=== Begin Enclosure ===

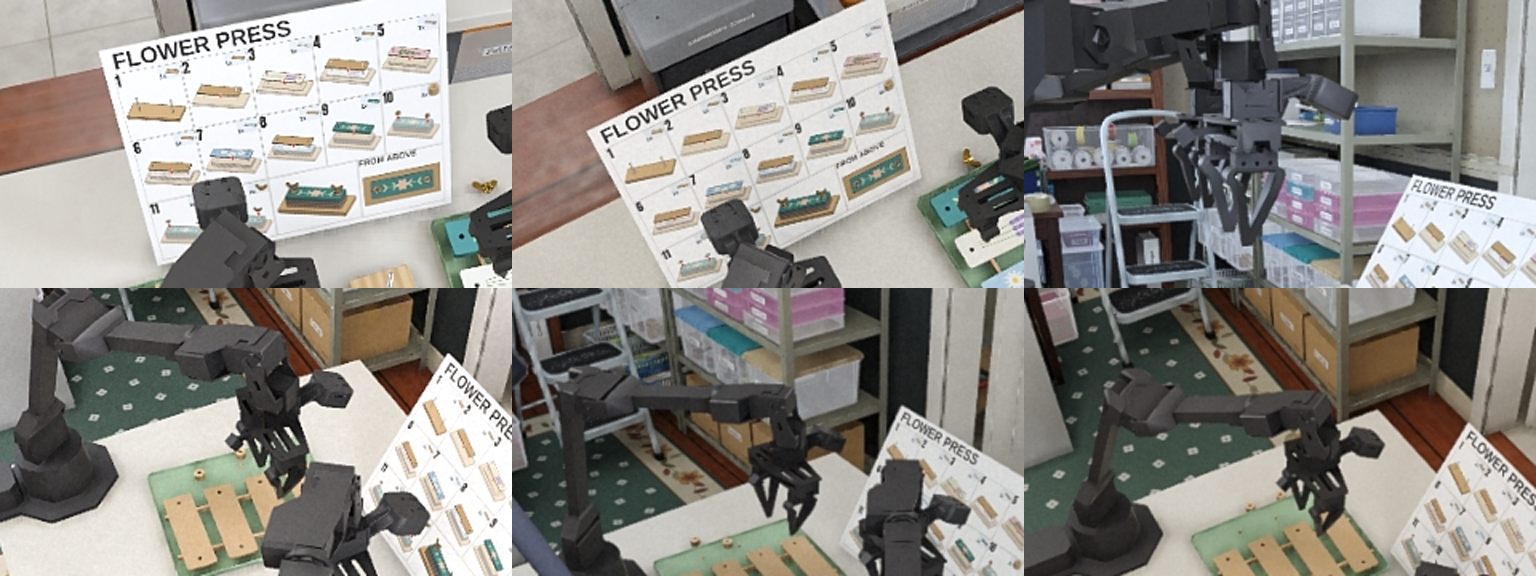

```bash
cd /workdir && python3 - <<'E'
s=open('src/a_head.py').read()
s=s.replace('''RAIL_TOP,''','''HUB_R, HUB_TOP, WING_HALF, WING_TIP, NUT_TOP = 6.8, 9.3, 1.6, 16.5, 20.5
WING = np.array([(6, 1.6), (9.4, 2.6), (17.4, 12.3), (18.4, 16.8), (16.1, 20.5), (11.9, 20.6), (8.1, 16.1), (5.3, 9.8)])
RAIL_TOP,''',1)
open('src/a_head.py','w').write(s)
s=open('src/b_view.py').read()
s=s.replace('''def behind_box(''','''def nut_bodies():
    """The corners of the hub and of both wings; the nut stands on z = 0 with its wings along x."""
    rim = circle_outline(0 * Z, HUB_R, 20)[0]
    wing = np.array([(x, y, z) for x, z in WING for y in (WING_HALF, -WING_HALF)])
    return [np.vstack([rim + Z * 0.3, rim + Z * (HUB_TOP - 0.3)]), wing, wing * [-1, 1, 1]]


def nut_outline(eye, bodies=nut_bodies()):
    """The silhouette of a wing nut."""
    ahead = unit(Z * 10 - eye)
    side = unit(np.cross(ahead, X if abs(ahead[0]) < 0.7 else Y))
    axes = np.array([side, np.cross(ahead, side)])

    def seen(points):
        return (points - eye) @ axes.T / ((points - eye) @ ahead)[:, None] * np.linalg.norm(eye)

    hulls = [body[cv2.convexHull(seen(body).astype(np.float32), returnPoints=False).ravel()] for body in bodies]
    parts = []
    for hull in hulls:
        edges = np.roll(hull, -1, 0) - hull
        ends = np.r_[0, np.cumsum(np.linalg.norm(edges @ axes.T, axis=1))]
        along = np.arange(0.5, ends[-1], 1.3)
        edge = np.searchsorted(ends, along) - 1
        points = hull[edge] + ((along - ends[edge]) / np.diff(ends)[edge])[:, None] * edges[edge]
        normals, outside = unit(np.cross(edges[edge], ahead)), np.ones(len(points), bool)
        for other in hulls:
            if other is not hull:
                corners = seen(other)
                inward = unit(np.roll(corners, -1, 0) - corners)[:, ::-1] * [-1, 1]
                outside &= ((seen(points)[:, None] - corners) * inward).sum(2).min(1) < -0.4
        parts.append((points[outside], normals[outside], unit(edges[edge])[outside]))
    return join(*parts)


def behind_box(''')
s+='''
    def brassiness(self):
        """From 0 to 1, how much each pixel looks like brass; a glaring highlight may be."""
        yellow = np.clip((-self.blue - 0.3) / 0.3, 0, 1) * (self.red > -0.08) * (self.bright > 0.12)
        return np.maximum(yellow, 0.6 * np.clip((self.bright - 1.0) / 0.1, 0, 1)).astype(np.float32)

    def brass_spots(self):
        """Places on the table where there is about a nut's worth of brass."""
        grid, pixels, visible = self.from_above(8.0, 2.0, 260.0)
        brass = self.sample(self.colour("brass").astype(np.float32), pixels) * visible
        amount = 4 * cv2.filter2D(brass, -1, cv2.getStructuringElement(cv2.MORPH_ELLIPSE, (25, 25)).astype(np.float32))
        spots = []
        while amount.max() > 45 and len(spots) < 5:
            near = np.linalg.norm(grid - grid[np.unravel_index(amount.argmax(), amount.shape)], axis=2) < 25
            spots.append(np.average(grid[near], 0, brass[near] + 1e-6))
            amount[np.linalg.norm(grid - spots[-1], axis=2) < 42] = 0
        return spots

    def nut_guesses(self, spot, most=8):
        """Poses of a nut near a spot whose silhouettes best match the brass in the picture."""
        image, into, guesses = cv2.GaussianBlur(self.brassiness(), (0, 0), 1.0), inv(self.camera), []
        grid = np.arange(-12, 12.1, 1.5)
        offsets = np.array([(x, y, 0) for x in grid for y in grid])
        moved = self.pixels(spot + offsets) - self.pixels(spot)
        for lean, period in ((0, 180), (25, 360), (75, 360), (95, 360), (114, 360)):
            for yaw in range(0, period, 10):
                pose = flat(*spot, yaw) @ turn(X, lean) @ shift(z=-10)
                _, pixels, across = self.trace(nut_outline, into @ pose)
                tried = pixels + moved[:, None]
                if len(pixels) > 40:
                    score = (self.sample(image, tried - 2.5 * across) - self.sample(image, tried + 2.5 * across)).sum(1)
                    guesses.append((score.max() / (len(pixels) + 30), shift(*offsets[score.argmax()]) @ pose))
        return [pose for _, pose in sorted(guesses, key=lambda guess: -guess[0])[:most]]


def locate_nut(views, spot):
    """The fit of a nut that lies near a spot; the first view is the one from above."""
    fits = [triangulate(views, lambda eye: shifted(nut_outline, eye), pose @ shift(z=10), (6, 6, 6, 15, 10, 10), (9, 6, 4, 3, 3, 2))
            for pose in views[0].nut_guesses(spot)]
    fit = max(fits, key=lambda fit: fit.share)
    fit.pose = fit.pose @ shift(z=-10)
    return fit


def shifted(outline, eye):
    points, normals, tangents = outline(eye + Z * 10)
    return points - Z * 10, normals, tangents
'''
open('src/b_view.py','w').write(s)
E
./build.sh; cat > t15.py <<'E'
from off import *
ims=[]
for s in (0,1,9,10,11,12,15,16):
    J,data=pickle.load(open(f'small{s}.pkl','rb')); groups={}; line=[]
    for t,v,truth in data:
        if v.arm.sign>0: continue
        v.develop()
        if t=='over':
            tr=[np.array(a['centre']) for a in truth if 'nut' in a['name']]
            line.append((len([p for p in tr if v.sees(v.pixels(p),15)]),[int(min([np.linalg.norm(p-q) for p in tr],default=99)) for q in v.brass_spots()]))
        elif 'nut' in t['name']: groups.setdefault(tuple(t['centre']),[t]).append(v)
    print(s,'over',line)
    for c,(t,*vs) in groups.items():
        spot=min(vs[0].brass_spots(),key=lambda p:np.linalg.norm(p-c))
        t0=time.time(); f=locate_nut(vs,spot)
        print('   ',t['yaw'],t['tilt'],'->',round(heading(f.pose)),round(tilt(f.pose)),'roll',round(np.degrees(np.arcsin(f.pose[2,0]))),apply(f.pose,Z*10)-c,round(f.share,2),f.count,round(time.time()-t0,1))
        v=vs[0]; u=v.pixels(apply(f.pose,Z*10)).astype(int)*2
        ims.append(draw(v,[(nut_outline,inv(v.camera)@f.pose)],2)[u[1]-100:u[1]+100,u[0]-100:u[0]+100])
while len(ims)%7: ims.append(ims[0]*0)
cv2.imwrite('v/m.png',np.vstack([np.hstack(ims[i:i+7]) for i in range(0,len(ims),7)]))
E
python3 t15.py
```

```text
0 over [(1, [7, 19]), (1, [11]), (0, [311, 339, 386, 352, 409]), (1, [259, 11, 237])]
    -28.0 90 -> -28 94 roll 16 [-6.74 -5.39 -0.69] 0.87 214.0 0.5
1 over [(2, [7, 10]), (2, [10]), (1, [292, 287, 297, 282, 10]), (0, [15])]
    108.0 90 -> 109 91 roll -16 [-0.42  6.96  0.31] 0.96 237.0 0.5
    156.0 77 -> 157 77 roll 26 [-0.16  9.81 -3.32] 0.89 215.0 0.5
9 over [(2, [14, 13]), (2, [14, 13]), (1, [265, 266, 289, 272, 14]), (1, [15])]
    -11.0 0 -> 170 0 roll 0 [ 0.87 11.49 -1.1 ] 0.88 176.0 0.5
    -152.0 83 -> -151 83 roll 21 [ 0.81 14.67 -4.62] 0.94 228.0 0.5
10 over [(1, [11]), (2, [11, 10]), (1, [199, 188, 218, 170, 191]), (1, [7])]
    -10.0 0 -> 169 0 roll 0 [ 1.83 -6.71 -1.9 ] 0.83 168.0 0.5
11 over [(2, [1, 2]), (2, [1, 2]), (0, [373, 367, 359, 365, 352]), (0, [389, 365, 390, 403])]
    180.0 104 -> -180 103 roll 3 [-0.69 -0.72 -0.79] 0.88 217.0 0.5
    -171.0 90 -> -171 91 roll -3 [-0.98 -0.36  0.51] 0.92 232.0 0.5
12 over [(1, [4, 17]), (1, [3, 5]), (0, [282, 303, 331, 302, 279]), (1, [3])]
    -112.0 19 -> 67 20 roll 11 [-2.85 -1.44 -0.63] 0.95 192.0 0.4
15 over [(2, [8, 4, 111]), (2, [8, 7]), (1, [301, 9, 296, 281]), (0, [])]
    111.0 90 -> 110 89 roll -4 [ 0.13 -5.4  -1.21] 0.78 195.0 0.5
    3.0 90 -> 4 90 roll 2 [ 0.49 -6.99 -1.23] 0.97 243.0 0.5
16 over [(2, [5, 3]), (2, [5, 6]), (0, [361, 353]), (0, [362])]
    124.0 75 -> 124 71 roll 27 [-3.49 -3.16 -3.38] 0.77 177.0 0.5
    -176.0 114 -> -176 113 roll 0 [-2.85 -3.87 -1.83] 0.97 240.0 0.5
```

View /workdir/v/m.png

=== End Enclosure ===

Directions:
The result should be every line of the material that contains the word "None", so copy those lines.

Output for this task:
        return (points - eye) @ axes.T / ((points - eye) @ ahead)[:, None] * np.linalg.norm(eye)
        points = hull[edge] + ((along - ends[edge]) / np.diff(ends)[edge])[:, None] * edges[edge]
                outside &= ((seen(points)[:, None] - corners) * inward).sum(2).min(1) < -0.4
                tried = pixels + moved[:, None]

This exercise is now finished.